Foto storica del lanificio Lombard con indicato in giallo il perimetro dello stabilimento industriale e in rosso quello degli edifici nei quali è stato localizzato il nuovo museo (foto Grisolini).
Foto storica dell’interno del lanificio (foto Grisolini).
Foto storica dell’interno del lanificio (foto Grisolini).

Lo stabilimento industriale, con una superficie di 23mila mq, divenne uno dei più importanti della Toscana e disponeva di apparecchiature meccaniche per lo sfruttamento dell’energia idraulica e caldaie a vapore per la produzione di elettricità. Nel 1924, tra le prime in Italia, l’industria si dotò di un sistema di produzione di energia idro-elettrica. La fabbrica creò la sua fortuna economica sulle forniture militari di panni di lana per le divise dell’esercito, ma la sua fama è legata al cosiddetto «panno del Casentino» (un tessuto di lana con «riccioli», derivato dall’antico ruvido panno rusticale) che, soprattutto nei colori arancio e verde, fu per lungo tempo di moda per cappotti, spesso orlati di pelliccia, e per «Montgomery».
Da un punto di vista architettonico, gli edifici dello stabilimento industriale ancor oggi esistenti vennero realizzati, a partire dalla fine del XVIII secolo, con estrema cura costruttiva, ad arte, utilizzando le tecniche disponibili all’epoca. I muri perimetrali erano in muratura di pietra, per lo più tagliata e a vista, con cornici in mattoni, mentre le strutture interne vennero realizzate con pilastri in ghisa e travature in acciaio, sulle quali appoggiavano volticciole di mattoni.
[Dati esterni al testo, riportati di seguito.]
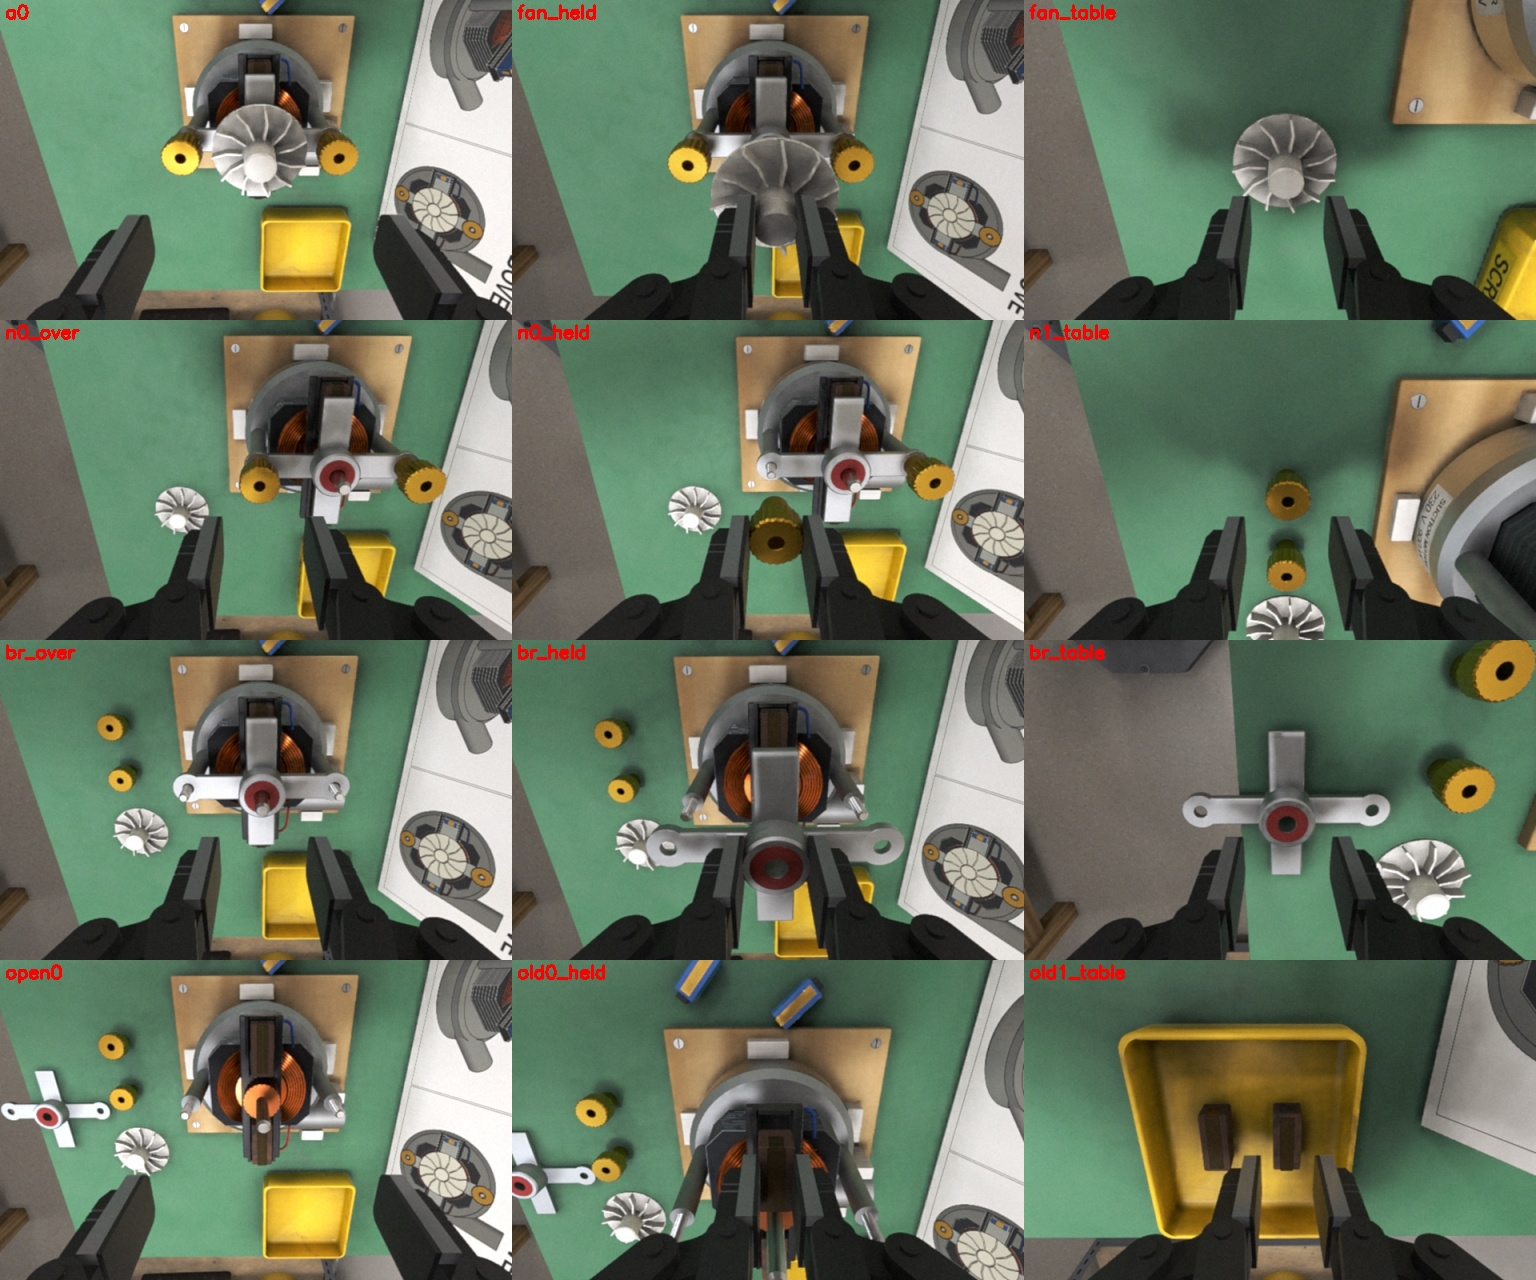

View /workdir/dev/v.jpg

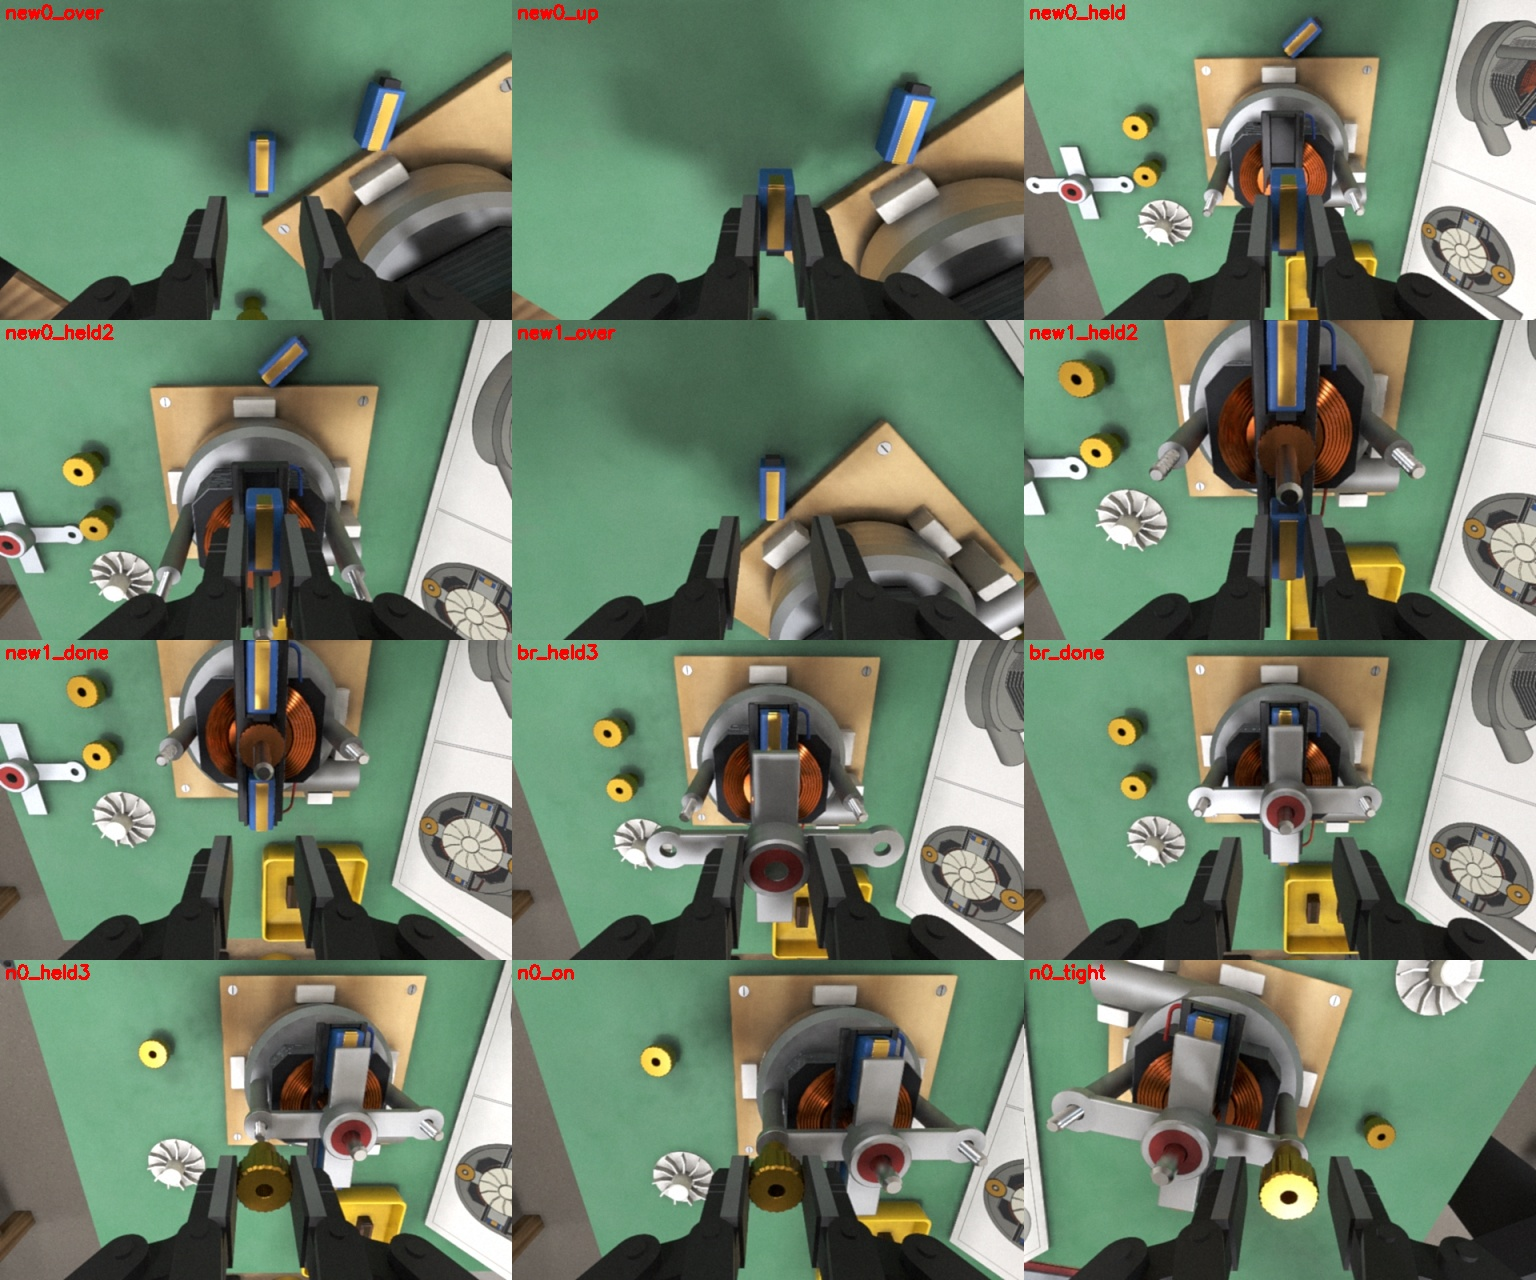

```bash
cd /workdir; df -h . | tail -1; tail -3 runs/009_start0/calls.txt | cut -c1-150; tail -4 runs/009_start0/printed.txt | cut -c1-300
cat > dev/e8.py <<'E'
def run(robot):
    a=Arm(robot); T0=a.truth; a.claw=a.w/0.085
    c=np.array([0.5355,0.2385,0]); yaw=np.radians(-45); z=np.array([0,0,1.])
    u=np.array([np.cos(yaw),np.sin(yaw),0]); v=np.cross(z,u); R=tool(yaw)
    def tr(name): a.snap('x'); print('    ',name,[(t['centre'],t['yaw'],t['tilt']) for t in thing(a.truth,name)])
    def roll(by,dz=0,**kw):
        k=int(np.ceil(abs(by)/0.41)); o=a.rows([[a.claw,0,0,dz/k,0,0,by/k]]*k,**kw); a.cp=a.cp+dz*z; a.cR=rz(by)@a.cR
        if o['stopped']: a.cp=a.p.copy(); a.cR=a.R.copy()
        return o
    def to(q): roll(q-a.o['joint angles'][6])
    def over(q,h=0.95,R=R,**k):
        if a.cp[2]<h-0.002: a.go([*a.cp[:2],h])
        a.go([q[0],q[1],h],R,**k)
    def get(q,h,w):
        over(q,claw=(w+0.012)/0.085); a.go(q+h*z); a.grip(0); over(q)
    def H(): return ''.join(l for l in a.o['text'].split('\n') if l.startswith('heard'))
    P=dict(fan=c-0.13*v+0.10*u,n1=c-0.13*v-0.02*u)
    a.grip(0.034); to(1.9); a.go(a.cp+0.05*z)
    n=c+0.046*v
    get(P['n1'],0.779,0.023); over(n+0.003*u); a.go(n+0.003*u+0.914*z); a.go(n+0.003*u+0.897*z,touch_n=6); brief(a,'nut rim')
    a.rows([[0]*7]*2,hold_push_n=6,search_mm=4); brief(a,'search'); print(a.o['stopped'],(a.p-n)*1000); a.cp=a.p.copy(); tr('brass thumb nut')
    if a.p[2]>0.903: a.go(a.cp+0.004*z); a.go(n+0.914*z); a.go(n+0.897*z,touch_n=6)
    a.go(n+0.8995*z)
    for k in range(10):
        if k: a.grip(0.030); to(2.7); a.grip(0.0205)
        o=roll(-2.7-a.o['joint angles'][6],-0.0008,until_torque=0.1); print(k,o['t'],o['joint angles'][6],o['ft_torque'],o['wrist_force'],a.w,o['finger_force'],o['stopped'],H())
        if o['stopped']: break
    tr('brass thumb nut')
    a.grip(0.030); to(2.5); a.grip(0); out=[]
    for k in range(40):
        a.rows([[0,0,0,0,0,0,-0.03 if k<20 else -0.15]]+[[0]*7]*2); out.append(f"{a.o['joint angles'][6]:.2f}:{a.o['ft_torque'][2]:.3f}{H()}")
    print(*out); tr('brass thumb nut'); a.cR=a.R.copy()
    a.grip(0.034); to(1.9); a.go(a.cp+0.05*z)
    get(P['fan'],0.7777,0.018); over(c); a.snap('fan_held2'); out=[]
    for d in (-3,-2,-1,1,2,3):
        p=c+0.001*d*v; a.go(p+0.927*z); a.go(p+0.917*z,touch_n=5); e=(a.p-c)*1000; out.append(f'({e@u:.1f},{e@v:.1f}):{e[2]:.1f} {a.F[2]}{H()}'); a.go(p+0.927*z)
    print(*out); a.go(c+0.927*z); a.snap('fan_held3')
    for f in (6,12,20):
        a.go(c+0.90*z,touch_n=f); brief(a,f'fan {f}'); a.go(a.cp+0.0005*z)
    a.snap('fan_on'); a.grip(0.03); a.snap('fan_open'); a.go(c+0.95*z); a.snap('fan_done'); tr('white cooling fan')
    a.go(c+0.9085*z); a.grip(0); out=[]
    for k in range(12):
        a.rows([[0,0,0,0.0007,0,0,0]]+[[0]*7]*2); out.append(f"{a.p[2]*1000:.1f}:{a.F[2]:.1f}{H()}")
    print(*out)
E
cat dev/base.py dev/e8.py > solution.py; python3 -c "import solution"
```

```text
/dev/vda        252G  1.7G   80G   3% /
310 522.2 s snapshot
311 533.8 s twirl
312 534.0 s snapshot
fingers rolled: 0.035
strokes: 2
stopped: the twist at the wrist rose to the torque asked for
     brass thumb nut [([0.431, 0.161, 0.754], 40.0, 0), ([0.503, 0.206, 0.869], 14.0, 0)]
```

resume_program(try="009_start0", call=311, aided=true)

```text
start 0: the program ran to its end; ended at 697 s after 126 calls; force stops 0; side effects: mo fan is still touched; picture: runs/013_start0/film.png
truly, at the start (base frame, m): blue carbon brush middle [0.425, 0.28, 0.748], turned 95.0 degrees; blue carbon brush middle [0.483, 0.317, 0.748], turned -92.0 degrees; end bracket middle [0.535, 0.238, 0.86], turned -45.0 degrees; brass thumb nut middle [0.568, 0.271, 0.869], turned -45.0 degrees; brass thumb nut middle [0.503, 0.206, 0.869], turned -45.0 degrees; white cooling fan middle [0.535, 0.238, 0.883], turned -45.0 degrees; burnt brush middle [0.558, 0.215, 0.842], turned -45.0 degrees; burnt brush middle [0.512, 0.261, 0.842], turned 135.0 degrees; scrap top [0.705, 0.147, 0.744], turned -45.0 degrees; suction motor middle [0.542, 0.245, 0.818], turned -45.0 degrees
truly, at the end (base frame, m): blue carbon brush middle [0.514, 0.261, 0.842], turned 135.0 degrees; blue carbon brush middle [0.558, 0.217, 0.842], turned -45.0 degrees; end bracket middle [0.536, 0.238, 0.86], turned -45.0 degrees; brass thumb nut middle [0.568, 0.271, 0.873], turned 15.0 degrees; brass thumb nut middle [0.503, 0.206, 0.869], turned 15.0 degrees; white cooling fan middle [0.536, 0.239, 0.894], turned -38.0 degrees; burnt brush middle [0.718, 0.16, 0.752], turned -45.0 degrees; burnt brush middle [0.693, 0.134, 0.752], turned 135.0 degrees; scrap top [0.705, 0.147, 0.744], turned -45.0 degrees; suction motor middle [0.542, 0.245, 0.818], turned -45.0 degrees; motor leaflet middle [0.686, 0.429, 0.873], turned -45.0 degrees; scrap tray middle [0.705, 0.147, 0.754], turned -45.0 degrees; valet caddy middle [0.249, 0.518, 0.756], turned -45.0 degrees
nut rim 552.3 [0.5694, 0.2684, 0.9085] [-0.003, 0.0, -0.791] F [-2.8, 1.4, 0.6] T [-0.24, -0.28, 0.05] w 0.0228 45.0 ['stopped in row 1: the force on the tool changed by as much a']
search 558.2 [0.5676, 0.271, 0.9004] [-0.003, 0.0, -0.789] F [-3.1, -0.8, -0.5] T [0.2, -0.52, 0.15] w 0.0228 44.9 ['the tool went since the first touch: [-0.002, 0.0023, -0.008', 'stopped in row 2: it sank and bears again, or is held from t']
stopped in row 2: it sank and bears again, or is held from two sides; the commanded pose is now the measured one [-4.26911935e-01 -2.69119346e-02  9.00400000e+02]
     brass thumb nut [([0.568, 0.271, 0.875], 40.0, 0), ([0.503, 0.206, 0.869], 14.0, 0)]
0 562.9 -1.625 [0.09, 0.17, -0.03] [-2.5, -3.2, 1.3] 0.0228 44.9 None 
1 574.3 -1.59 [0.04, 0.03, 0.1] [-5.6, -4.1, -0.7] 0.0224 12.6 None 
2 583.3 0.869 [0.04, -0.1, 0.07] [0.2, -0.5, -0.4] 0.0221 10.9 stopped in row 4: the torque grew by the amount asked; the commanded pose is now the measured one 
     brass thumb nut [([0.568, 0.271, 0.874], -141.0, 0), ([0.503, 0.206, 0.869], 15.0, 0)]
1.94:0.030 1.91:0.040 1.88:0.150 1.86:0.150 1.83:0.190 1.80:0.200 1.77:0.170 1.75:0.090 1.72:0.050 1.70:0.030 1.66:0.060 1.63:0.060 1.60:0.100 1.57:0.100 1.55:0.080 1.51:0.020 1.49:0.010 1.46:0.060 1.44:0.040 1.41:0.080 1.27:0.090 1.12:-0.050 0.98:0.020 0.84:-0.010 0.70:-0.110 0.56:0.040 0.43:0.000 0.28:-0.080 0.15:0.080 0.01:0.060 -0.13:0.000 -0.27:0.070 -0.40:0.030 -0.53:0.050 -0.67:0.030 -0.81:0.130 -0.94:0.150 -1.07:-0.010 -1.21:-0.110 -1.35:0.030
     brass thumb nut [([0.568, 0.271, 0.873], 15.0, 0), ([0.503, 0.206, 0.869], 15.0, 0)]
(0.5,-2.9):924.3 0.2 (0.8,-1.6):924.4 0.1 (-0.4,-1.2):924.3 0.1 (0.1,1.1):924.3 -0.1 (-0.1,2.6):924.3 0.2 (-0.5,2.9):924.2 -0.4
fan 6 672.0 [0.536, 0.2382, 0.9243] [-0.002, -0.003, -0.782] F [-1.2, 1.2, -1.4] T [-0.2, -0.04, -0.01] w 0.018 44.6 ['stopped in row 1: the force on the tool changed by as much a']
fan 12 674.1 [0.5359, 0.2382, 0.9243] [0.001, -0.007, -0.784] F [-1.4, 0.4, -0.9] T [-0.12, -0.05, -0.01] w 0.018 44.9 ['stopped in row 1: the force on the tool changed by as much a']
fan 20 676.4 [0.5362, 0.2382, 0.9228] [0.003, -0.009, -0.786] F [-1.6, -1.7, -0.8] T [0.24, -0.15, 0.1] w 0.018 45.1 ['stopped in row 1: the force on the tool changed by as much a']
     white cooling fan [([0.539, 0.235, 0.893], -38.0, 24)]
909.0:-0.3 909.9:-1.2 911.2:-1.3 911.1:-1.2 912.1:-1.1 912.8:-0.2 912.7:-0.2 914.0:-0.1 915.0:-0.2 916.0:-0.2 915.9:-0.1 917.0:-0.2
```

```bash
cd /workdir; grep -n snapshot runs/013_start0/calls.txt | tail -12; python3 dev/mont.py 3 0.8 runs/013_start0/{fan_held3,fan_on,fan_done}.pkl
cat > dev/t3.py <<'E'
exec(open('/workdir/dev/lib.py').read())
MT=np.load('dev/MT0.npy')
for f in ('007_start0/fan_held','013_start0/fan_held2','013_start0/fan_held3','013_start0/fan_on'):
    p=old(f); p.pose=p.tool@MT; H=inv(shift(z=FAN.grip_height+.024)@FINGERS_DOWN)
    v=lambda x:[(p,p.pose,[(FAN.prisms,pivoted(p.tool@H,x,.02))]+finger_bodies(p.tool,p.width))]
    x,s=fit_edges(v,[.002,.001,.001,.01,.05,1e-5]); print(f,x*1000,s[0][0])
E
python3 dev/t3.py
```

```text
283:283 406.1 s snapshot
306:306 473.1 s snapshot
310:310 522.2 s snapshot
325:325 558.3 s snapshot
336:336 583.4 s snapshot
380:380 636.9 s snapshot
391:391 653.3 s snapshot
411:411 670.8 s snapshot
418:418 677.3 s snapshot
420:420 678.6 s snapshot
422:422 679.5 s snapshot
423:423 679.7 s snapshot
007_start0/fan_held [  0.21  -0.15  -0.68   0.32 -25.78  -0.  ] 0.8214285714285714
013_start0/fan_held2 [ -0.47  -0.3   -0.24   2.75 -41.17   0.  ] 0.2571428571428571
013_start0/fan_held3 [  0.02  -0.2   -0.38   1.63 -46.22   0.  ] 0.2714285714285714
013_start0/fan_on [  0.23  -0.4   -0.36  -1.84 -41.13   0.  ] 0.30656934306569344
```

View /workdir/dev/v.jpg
Numerosi i particolari costruttivi che testimoniavano la cura realizzativa, come i capichiave dei tiranti in ghisa a forma floreale, i capitelli delle colonne forgiati, le finestre a stella e le cornici in mattoni.

Capochiave floreale in ghisa.
Capochiave floreale in ghisa.
Finestra circolare con pregevole infisso a stella.
Finestra circolare con pregevole infisso a stella.

La fabbrica, dopo un lento declino, ha cessato definitivamente l’attività produttiva nel 1979. Da allora gli edifici sono rimasti abbandonati e il degrado si è rapidamente impossessato del prestigioso complesso industriale, come mostrano le immagini che descrivono la situazione del complesso quando è iniziato il progetto di recupero.

Le problematiche dell’intervento di recupero. Lo stato di degrado del complesso industriale era totale nel 2005, quando, grazie a un cospicuo lascito dell’ultima proprietaria dello stabilimento, Simonetta Lombard, ad hoc finalizzato, e alla volontà dello studioso Piero Della Bordella e dell’imprenditore locale Gabriele Grisolini, fu creata la Fondazione Lombard e venne decisa la creazione di un Museo dell’arte della lana e la messa in sicurezza degli edifici.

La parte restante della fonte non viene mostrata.